Swiss railway station

Winterthur Grüze railway station (Bahnhof Winterthur Grüze) is a railway station that serves Grüze, an industrial zone in district number 2 of the city of Winterthur in the canton of Zurich, Switzerland. It is one of ten railway stations in the city of Winterthur (fare zone 120 of ZVV), the others being: , , , , , , , , and .

Opened in 1855, the station was built as a junction station and is the largest freight hub in Winterthur. It forms part of both the Tösstal line and the St. Gallen–Winterthur line. At the moment, it has no direct connection to the city bus (Stadtbus Winterthur) services, but the construction of a bridge above the station (to be opened in September 2026) will connect it to local bus routes in the future.

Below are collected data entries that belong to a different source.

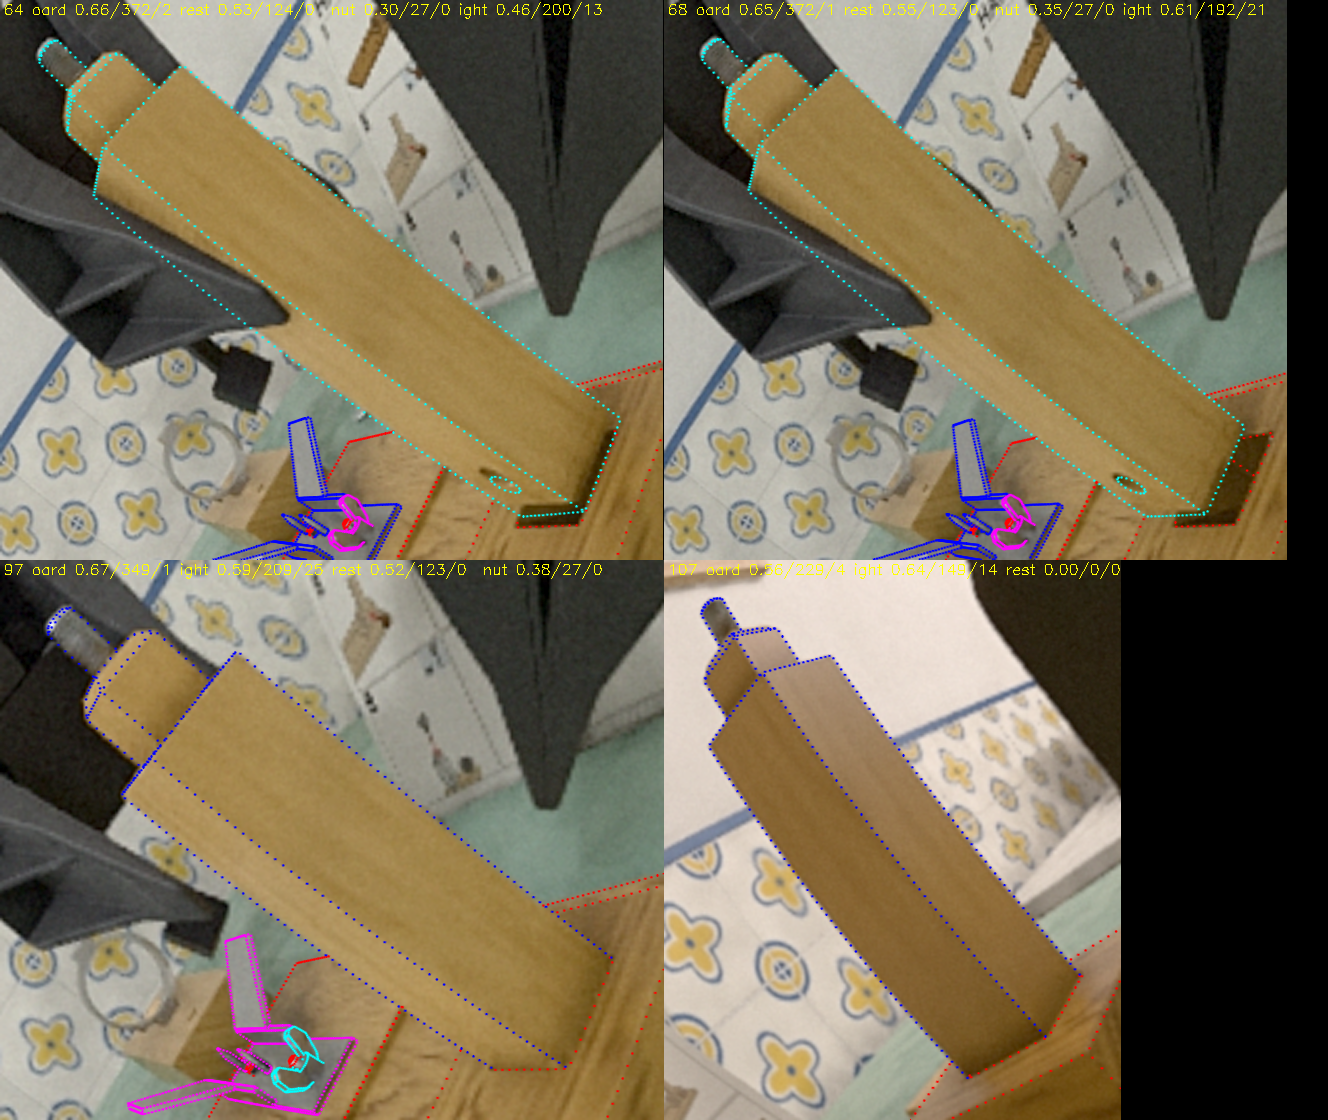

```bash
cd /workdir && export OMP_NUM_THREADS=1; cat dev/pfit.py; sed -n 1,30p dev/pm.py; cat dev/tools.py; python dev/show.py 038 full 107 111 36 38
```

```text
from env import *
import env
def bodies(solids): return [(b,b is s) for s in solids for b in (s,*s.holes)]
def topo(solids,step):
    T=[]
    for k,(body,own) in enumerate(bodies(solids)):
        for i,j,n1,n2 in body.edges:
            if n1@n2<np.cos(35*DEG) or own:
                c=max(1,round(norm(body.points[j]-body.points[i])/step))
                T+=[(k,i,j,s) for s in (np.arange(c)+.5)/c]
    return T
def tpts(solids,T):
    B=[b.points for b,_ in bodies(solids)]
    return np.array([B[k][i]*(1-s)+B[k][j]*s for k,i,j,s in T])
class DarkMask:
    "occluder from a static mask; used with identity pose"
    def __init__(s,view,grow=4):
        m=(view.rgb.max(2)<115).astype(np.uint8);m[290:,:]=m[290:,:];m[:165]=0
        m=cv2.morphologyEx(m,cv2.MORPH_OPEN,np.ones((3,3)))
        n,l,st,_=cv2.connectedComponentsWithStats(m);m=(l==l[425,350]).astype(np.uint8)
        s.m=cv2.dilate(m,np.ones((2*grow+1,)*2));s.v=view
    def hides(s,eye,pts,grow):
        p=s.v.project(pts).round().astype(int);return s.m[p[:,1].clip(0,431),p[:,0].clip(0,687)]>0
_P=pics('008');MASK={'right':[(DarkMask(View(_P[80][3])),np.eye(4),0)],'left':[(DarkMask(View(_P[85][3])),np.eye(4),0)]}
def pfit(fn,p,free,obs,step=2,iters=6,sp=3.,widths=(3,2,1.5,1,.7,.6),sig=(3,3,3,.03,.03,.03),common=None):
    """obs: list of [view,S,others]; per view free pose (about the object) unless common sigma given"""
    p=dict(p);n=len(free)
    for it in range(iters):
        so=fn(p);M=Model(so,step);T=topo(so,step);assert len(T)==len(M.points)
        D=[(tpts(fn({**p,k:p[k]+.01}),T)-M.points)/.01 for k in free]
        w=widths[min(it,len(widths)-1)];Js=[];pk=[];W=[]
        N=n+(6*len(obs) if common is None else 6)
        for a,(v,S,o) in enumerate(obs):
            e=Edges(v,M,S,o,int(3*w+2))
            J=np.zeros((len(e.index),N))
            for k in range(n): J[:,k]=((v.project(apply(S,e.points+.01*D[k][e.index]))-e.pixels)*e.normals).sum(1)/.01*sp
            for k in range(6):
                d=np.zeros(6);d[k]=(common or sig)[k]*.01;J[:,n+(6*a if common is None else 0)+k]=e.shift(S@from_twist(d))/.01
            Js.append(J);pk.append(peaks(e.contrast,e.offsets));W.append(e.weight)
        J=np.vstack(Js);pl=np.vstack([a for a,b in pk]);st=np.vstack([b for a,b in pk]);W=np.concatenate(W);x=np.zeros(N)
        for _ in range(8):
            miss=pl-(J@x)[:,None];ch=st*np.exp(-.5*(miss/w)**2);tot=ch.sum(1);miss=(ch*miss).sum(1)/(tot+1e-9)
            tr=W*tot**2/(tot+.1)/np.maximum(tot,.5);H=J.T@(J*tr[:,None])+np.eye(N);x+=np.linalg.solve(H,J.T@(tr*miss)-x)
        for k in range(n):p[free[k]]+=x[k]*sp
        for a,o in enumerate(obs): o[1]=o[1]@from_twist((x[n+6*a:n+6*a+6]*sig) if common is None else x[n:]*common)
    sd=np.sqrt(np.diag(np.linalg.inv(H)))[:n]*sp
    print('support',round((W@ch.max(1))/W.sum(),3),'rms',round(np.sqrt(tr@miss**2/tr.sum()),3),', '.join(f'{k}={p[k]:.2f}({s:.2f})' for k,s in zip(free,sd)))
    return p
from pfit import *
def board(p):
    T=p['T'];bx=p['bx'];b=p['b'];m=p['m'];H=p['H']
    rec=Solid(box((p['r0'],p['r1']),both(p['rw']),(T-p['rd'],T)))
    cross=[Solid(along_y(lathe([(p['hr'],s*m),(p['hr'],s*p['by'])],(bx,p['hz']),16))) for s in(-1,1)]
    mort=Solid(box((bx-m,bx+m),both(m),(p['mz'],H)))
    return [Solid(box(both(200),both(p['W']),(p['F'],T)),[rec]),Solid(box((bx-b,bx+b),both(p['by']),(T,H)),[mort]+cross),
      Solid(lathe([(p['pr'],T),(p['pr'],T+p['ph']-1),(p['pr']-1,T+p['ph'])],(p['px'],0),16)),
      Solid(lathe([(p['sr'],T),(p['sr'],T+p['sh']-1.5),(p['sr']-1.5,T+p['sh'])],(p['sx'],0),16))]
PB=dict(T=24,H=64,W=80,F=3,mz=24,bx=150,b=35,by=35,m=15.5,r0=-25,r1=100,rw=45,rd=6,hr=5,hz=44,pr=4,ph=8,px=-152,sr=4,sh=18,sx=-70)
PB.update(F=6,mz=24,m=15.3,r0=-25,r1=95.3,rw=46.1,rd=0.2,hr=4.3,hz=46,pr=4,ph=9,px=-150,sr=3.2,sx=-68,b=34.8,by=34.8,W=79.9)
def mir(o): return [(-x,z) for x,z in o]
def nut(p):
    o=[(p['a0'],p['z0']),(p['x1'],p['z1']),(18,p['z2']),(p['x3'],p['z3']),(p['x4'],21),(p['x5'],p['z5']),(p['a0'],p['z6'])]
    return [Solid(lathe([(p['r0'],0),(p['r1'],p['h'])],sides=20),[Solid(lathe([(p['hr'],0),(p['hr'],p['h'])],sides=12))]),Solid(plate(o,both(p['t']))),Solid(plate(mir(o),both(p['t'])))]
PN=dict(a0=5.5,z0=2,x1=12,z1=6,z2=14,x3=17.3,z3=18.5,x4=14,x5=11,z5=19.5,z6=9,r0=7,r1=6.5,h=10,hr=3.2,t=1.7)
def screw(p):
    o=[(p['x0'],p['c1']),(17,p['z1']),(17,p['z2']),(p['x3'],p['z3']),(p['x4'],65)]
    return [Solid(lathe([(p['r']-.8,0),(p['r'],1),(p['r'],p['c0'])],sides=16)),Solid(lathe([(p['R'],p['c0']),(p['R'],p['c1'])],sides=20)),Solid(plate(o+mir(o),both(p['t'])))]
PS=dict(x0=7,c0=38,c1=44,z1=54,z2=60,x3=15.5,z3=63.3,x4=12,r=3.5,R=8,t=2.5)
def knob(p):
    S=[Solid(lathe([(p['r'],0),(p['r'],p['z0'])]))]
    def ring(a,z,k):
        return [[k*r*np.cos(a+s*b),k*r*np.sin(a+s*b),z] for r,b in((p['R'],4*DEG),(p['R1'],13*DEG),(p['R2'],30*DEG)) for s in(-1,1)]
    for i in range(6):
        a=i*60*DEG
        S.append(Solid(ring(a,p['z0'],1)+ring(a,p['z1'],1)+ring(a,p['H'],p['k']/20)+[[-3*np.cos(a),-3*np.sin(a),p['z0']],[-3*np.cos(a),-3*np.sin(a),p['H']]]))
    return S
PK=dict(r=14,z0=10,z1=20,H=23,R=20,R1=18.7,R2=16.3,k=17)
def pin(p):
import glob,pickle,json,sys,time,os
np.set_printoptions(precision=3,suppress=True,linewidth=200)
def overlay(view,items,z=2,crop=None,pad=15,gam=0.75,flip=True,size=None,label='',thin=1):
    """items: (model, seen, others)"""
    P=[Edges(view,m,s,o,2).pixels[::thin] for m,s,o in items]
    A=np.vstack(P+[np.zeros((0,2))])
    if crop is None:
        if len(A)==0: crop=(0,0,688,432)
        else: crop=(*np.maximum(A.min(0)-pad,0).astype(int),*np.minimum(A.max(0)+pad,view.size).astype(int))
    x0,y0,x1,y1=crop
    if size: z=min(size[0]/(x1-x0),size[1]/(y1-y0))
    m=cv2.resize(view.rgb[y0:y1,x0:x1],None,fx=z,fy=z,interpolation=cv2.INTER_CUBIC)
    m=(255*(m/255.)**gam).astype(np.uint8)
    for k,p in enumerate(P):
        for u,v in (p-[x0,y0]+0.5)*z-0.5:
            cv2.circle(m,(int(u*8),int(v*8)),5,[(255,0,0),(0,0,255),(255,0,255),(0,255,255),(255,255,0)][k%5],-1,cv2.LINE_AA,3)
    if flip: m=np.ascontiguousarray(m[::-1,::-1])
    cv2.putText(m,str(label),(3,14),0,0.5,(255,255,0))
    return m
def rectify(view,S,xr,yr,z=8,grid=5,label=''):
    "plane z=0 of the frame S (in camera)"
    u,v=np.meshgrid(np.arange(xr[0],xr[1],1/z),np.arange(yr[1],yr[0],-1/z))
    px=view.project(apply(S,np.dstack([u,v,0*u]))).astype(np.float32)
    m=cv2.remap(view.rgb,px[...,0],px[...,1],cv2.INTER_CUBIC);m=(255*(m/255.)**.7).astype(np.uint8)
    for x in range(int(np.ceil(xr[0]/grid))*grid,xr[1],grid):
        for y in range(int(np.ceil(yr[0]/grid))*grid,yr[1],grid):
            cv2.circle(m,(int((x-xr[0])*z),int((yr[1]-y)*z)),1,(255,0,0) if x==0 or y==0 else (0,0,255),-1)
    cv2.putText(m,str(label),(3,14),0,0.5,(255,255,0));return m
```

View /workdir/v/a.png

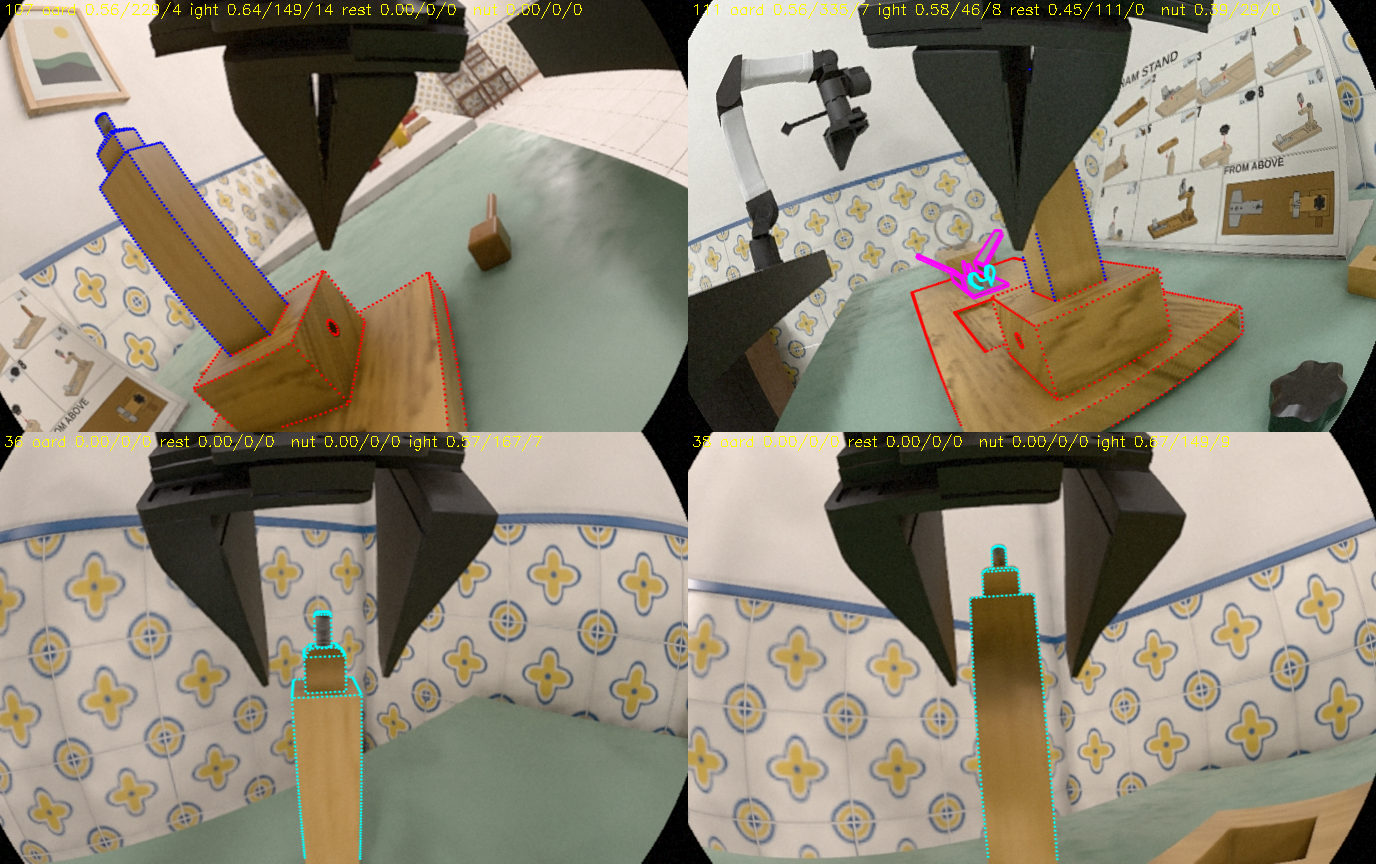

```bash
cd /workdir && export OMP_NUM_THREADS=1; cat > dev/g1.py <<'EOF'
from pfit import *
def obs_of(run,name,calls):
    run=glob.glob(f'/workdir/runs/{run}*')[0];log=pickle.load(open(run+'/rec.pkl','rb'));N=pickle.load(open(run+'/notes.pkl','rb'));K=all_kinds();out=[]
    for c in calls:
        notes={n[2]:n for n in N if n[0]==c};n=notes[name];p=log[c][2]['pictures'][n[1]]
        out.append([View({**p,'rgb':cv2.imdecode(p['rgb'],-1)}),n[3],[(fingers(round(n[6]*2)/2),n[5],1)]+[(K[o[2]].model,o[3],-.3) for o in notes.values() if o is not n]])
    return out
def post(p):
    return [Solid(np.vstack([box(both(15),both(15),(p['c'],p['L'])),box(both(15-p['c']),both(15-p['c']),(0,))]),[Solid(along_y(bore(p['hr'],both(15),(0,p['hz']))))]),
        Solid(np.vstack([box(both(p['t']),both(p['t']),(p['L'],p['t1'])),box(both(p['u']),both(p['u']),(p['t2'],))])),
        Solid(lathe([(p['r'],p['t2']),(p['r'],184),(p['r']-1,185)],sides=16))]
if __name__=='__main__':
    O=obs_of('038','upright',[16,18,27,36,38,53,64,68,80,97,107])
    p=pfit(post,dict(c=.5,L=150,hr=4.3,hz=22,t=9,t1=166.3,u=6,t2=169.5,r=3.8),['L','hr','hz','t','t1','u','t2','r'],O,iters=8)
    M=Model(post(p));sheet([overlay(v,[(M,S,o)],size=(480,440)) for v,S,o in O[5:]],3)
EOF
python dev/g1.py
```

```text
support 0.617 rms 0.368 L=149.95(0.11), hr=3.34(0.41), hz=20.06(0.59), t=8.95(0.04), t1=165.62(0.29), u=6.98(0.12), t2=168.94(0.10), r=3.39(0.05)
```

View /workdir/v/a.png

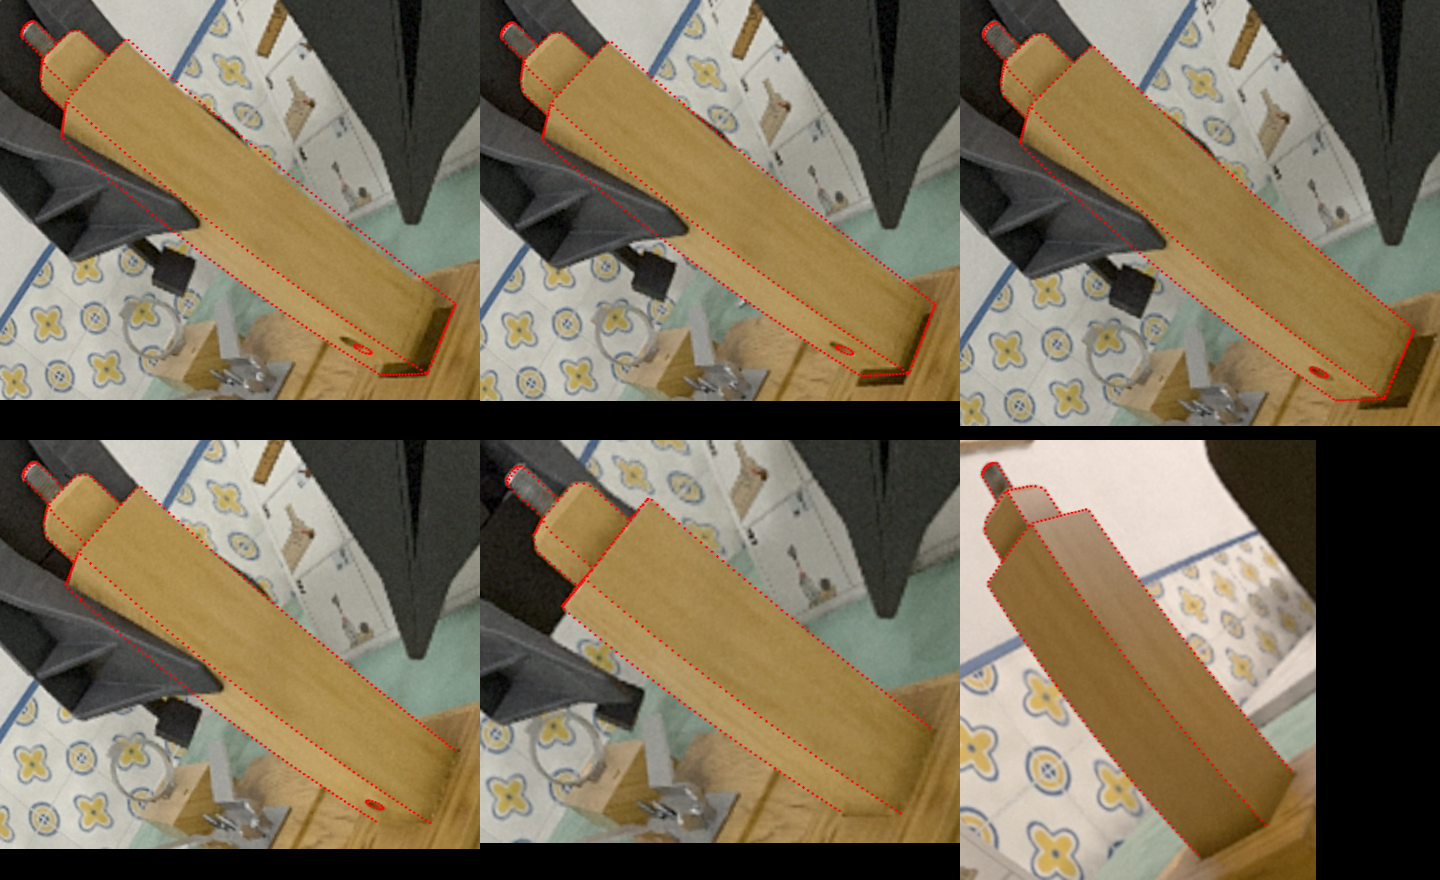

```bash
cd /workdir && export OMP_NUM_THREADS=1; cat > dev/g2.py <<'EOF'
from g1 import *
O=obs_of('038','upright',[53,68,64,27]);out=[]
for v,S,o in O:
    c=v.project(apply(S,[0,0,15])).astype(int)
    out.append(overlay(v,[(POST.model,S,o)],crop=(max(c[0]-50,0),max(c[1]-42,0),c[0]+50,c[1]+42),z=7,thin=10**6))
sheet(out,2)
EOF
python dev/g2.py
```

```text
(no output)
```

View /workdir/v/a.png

The roofs of the station platforms are listed buildings and are unique in Switzerland.

==Location==
The station is situated roughly on the border between central Winterthur (to the west) and the Grüze industrial area (to the east).

==History==
The station was built in 1855, and used for the first time on 14 October of that year for Sankt Gallisch-Appenzellische Eisenbahn scheduled service on the Winterthur–Wil railway. In 1875, the Tösstalbahn (TTB) was opened. Initially, due to its operator's lack of permission to enter Winterthur Hauptbahnhof, that line's termini were Grüze and Bauma.

It was not until 1882 that the operators of the Tösstalbahn could run trains to Winterthur Hauptbahnhof. For that purpose, a second track was created between Winterthur HB and Winterthur Grüze. The line from Winterthur HB to Räterschen (the next station towards Wil – St. Gallen), as well as the route to Tösstal (Winterthur HB – Winterthur Grüze – Winterthur Seen etc.) remained separated, without any connection between them.

With the commissioning of the new electrical signalling in 1953, the two tracks to Winterthur were connected with each other by a set of points (switches). Between Winterthur HB and Winterthur Grüze, double track operation was introduced. Räterschen railway station also received new signalling (integrated circuits) at that time.

Simultaneously, the main line (Winterthur – Winterthur Grüze – Räterschen – (Wil – St. Gallen)) was renovated, and the section between Winterthur Grüze and Räterschen converted to double track (the St. Gallen – Wil – Räterschen section had been built as a double track section right from the beginning).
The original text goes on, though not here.